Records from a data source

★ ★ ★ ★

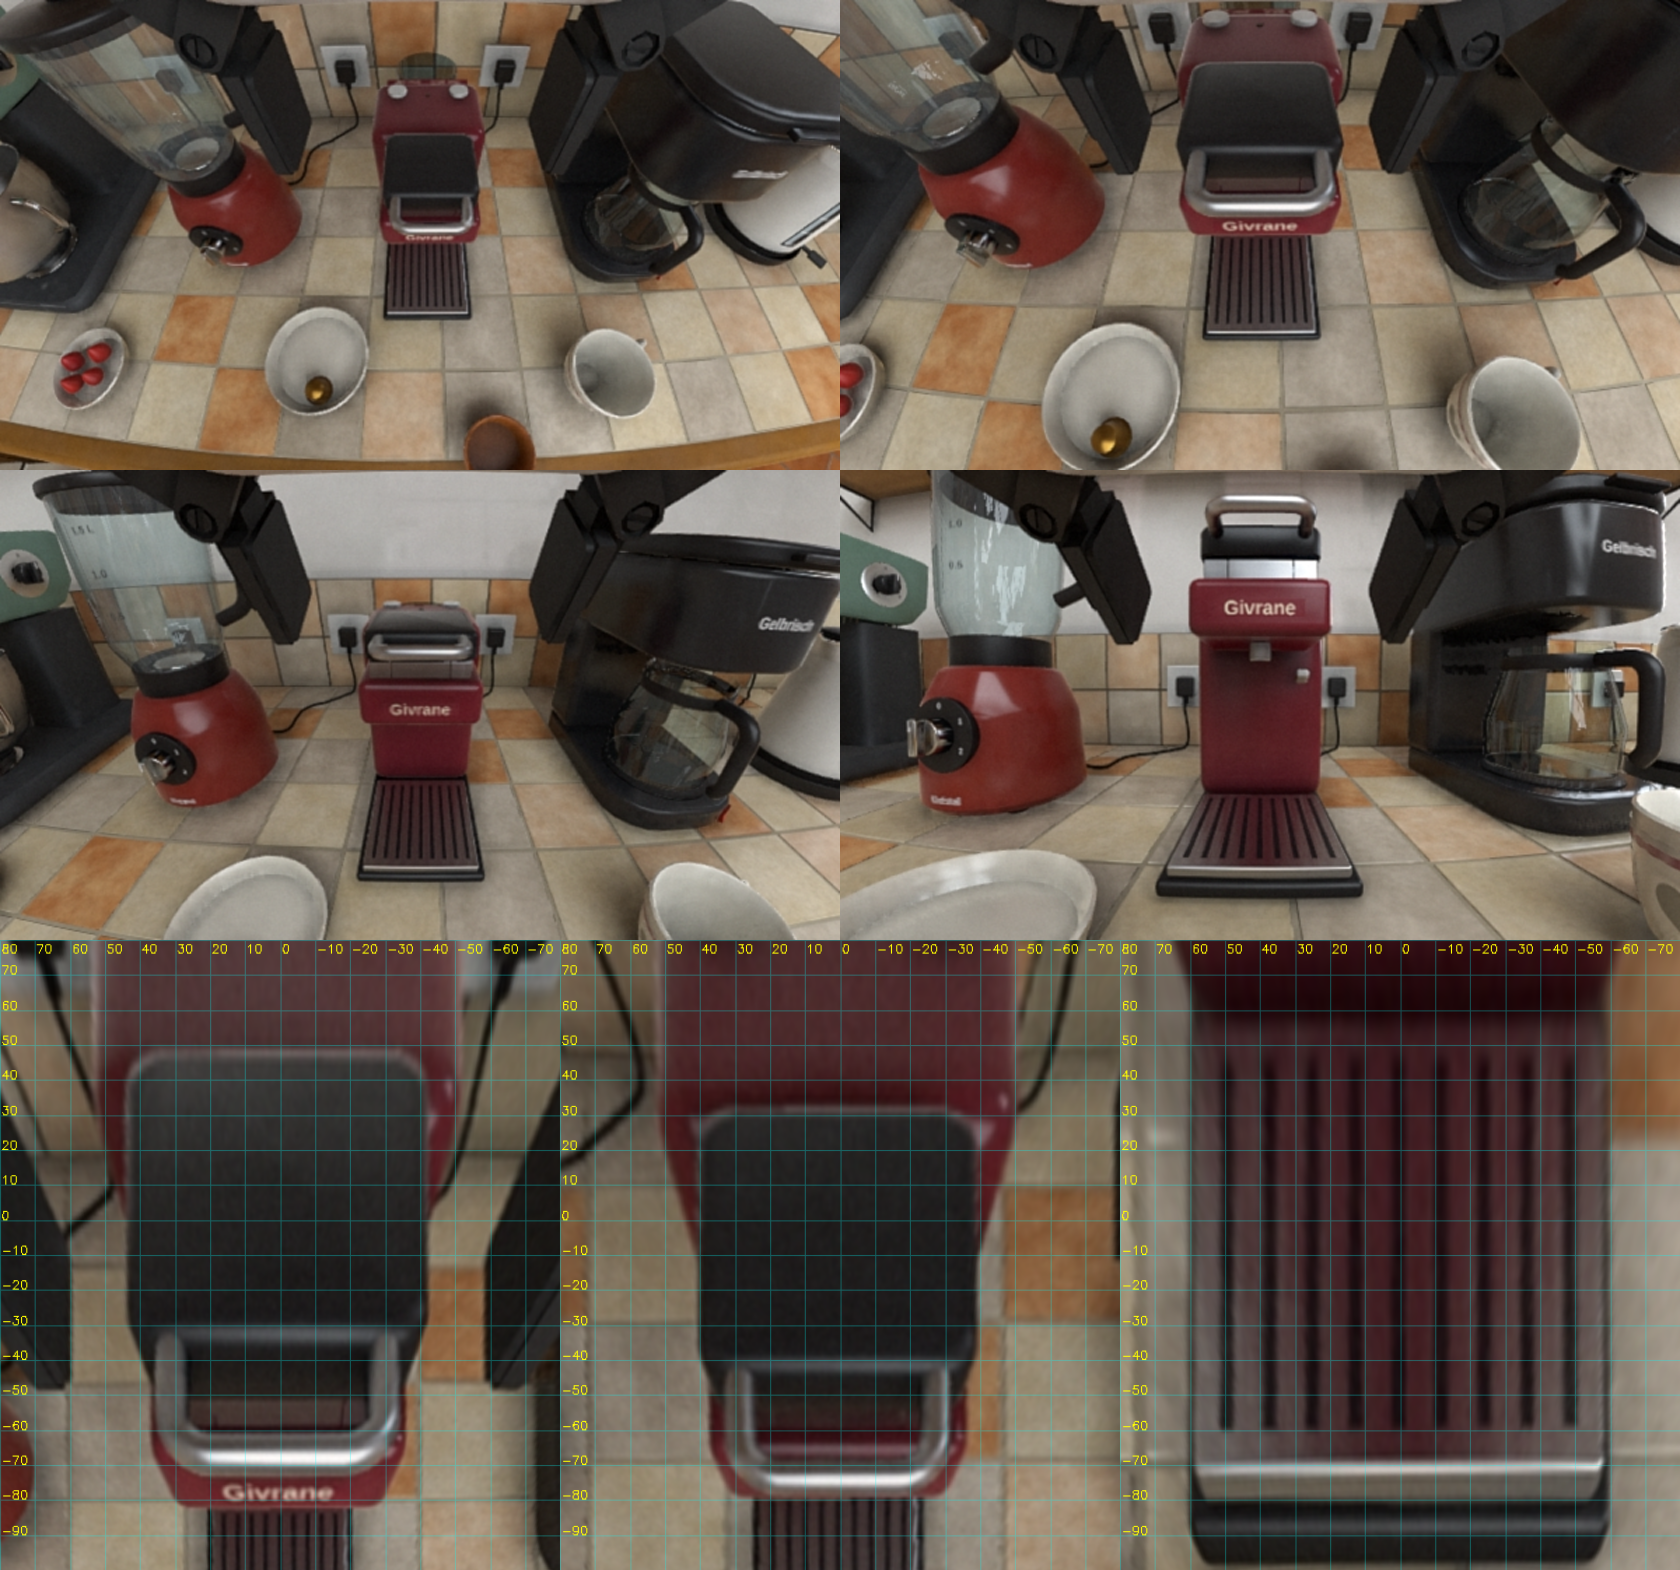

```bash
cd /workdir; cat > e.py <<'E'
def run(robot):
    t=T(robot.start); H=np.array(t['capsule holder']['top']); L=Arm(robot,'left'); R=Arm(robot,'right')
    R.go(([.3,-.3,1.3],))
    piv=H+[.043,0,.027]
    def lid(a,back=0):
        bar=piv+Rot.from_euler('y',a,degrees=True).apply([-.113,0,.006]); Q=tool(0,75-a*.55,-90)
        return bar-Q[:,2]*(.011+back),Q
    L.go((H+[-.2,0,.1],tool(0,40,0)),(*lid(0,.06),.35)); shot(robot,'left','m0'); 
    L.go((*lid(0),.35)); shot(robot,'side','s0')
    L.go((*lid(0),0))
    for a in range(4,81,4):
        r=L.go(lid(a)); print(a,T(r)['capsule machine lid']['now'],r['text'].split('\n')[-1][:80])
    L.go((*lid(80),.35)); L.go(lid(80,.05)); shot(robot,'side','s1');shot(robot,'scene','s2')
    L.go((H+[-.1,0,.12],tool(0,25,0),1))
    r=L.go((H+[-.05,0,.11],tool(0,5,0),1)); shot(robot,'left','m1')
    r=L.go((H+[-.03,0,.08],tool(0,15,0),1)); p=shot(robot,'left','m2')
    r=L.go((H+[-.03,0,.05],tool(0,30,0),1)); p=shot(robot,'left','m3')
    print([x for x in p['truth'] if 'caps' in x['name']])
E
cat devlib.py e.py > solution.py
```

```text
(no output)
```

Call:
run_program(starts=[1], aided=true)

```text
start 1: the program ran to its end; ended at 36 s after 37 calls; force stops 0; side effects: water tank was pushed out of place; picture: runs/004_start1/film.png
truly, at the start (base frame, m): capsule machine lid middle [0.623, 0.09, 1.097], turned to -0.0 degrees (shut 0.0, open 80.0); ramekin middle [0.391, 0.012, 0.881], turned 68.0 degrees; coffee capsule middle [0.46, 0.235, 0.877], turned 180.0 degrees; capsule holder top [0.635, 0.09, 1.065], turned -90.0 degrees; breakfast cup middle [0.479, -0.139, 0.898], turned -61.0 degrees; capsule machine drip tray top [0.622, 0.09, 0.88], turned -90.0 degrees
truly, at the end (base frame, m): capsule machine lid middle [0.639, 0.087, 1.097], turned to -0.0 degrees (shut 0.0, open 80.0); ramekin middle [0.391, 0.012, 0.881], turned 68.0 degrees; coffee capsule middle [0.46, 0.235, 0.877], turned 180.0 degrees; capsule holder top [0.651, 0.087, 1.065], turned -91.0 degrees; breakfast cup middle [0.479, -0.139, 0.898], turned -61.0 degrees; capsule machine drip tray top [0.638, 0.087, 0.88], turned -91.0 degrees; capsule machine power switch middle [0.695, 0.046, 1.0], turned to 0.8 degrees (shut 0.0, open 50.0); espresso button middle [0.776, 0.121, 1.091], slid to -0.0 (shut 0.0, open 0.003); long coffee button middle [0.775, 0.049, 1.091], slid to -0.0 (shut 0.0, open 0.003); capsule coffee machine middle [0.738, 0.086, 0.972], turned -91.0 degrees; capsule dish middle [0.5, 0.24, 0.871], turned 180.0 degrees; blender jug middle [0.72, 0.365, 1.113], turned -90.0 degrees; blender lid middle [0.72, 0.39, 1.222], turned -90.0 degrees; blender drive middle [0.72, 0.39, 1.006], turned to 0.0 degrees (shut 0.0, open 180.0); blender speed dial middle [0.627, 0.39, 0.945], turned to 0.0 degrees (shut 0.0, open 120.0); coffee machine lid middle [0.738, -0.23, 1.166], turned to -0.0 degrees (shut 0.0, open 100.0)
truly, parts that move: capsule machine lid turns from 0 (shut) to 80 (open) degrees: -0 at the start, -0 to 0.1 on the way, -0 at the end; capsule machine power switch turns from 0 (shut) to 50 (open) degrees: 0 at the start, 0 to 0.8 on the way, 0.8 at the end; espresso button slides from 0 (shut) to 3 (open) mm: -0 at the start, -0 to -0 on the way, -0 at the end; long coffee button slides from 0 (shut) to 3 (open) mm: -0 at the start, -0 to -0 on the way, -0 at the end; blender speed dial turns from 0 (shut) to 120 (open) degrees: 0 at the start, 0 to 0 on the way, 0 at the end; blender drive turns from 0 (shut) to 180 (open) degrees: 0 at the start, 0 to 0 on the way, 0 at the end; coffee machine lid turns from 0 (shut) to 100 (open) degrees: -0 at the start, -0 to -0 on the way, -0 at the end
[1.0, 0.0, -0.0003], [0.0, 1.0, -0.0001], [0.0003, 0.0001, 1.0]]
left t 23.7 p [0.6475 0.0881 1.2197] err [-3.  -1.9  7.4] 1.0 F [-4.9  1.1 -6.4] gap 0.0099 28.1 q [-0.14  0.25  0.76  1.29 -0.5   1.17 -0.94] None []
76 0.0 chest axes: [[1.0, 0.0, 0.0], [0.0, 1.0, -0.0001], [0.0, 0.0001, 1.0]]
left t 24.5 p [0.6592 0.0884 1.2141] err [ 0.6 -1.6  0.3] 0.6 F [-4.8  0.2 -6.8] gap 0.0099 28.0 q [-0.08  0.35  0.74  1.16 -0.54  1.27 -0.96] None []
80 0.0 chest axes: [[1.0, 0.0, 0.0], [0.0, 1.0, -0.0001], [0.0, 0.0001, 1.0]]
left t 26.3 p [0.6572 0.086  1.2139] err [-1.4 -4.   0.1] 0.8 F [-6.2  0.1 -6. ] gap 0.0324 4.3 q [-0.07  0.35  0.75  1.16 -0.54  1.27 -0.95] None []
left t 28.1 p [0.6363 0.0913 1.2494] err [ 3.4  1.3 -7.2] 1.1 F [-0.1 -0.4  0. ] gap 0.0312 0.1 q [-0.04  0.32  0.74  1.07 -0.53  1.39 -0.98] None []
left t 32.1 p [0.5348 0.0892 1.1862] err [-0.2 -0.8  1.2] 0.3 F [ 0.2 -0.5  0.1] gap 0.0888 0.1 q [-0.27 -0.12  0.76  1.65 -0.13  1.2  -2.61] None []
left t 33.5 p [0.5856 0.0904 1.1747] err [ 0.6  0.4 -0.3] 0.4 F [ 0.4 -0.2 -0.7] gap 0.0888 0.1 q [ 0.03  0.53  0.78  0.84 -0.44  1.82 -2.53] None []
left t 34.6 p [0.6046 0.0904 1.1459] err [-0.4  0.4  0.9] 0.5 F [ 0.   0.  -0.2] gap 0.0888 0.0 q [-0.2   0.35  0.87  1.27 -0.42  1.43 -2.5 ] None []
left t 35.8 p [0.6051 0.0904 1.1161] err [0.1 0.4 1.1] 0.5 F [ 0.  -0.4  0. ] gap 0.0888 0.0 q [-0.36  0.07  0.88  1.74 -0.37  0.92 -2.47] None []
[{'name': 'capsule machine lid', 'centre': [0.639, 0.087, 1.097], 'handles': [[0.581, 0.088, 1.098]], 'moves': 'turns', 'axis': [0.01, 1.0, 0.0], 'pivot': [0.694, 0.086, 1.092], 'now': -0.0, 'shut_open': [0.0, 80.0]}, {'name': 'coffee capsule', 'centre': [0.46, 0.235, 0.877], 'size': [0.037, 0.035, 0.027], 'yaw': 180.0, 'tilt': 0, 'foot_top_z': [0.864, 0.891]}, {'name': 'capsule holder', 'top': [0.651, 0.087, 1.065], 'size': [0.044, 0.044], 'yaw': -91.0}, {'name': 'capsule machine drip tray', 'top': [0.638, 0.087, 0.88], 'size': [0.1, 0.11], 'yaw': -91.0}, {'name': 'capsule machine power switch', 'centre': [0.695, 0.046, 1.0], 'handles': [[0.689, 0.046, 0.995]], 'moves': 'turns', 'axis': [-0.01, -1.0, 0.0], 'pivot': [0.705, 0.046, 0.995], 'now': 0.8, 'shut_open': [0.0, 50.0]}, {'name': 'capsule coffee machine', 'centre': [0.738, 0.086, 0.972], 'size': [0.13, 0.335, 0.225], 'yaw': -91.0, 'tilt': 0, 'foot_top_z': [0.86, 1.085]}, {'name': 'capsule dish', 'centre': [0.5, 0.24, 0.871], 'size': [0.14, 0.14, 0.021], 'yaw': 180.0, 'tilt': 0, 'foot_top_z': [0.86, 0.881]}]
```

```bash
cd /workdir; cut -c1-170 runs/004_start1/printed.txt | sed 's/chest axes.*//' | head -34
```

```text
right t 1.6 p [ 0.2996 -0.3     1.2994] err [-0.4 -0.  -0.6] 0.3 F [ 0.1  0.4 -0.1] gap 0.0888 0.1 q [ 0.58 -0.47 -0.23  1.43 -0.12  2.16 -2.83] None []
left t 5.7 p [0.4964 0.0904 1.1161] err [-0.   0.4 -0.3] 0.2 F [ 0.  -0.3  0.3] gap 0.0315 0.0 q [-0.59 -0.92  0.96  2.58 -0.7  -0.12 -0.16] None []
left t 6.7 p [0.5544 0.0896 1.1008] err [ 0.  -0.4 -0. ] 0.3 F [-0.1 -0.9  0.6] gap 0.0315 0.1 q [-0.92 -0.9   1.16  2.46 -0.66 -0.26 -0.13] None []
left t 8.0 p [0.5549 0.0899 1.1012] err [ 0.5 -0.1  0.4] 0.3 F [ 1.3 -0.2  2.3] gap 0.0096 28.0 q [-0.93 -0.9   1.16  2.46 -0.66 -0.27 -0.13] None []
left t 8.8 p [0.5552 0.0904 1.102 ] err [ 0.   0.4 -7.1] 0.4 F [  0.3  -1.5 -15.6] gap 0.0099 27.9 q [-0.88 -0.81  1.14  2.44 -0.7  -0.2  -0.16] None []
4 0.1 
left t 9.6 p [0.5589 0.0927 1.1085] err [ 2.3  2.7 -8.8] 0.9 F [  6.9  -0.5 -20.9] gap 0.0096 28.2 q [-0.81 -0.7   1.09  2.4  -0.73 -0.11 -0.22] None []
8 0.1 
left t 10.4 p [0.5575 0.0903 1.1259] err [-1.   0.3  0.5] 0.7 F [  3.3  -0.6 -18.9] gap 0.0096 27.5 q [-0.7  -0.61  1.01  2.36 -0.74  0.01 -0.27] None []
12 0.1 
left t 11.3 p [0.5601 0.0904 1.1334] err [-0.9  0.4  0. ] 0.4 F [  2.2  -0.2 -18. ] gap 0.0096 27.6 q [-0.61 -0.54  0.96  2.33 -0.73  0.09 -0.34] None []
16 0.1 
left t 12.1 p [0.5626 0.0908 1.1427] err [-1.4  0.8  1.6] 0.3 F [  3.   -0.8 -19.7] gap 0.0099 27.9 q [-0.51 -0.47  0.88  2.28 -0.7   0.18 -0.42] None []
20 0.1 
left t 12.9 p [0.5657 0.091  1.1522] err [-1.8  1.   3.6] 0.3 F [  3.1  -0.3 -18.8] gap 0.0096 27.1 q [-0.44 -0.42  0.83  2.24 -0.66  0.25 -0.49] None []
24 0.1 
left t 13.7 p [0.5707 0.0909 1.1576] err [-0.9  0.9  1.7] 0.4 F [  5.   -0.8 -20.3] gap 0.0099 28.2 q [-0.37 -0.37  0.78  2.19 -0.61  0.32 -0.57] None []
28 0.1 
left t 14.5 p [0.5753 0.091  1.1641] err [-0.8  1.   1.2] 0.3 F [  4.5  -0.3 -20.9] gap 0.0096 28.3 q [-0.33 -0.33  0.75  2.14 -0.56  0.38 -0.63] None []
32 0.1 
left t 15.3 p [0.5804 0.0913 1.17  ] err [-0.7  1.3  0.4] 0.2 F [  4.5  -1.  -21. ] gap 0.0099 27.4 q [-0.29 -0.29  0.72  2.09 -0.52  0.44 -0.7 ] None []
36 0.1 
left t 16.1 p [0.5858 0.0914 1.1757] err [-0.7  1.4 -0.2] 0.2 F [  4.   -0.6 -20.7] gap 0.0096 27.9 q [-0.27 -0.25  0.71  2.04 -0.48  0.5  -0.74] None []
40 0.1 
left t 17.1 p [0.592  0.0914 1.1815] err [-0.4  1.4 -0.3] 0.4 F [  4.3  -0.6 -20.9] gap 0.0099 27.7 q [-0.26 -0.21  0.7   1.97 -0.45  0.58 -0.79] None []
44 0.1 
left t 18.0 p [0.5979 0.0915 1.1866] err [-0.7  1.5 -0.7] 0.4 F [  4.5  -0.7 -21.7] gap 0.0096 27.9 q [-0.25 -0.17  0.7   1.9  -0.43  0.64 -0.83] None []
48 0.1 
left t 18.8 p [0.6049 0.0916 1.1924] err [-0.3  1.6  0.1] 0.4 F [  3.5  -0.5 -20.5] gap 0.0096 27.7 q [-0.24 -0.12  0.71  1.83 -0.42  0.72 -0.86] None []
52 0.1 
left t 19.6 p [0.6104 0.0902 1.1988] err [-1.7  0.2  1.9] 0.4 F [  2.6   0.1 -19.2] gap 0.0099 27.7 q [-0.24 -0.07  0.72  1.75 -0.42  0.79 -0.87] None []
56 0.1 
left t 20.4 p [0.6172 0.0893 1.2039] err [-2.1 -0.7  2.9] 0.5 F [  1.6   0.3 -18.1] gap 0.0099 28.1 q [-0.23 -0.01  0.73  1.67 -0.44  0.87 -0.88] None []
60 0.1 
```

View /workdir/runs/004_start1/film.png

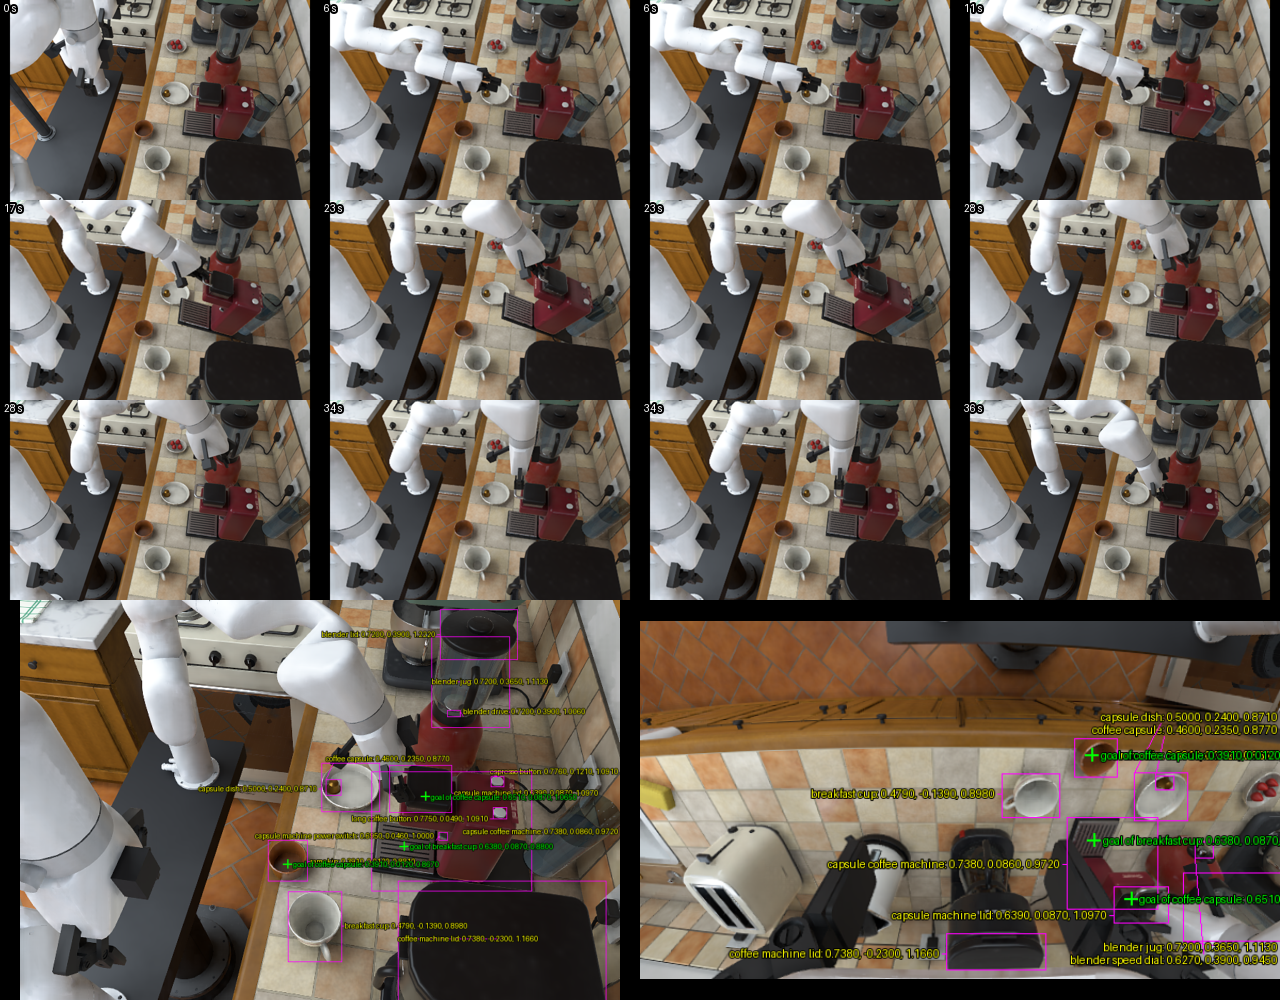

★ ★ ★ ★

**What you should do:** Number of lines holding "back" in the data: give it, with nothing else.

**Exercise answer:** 2